Tenir compte de la continuité historique et paysagère. De nombreux ouvrages hydrauliques sont en place depuis plusieurs générations, puisque 110 000 moulins et forges étaient recensés au milieu du XIXe siècle. Les plus anciens sont attestés dès le Moyen Âge. Il existe donc une transmission historique remarquable et une intégration paysagère des ouvrages dans leurs vallées. Le paysage n'est certes pas plus immuable que la nature, mais il est en France un élément important du cadre de vie et l'objet de préférences marquées de la part des riverains. La mise en oeuvre d'une politique de continuité doit intégrer cette réalité, telle qu'elle est éprouvée par les citoyens eux-mêmes et non par des experts, sans réfuter cet attachement comme une erreur ou une incompréhension.

Garantir le soutien économique à la continuité. Quand ils prennent la forme de projets ambitieux permettant un passage de toutes espèces (passes à poissons, rivières de contournement), les aménagements de continuité écologique ont des coûts de conception et réalisation qui excèdent largement la charge financière que l'on peut imposer à un particulier ou un petit exploitant pour une motivation d'intérêt général. Pour solvabiliser la réforme, il convient donc que le financeur public, au premier chef les agences de bassin dédiées aux investissements dans le grand cycle de l'eau, intègre la prise en charge de la majeure partie de ces coûts dans ses programmes d'intervention. Des compléments peuvent être apportés par les collectivités territoriales et leurs établissements en charge de la compétence GEMAPI, ainsi que les parcs naturels.

Ré-inventer la gestion locale, ouverte et démocratique des bassins. Dans le domaine des rivières comme ailleurs, il existe en France une crise de la gouvernance démocratique. Les décisions sont perçues comme trop centralisées et trop éloignées du terrain, les instances politico-administratives sont nombreuses et complexes, les acteurs locaux n'ont pas assez d'autonomie décisionnelle et financière, les nouveaux outils numériques de collecte, de concertation et de participation sont très peu exploités pour dégager les préférences des citoyens, les logiques d'urgence et de court-terme nuisent au temps long du débat, de l'observation et de la réflexion. En ce qu'elles sont sources de débats, la continuité écologique et plus généralement la gestion de la rivière sont le terrain propice à une avancée de la démocratisation.

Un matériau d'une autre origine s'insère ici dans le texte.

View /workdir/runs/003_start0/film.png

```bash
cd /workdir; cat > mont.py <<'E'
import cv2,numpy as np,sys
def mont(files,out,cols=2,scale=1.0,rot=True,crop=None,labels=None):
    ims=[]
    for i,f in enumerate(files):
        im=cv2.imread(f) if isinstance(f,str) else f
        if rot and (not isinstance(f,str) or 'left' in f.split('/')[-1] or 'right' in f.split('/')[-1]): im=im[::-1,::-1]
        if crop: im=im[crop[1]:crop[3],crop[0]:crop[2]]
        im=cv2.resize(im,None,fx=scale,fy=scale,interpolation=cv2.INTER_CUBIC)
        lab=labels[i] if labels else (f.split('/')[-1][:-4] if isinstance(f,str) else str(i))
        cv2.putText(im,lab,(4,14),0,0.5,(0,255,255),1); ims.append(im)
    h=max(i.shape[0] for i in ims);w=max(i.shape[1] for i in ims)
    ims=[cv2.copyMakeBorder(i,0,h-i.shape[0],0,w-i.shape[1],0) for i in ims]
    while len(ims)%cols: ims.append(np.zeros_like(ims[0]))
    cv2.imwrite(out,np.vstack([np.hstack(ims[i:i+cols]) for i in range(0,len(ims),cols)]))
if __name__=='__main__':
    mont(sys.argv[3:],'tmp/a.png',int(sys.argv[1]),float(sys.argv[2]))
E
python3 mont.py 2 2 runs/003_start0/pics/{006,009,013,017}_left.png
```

Cela passe par le renouveau de l'esprit de décentralisation et d'autonomie qui avait présidé à la création des agences de bassin en 1964, avec l'unité élémentaire de chaque bassin versant comme lieu premier du diagnostic des besoins et de discussion des moyens. Toutes les parties prenantes doivent y être intégrées dès l'amont des projets.


Illustrations : ouvrage et bief de Til-Châtel (21) sur l'Ignon, un patrimoine auquel les riverains sont attachés. Au plan écologique, cette zone de l'Ignon et la Tille est sujette à des assecs fréquents en été, qui risquent de s'aggraver en fréquence ou en intensité avec le changement climatique. Se posent aussi la question de la présence (non vérifiée à date) de truites de souche méditerranéenne en amont (qui pourraient subir une introgression génétique de truite fario d'élevage, de souche atlantique) et la nécessité d'engager aujourd'hui chaque territoire dans la transition énergétique, par la baisse de sa consommation comme par l'exploitation de tous les potentiels en place, dont l'hydroélectricité.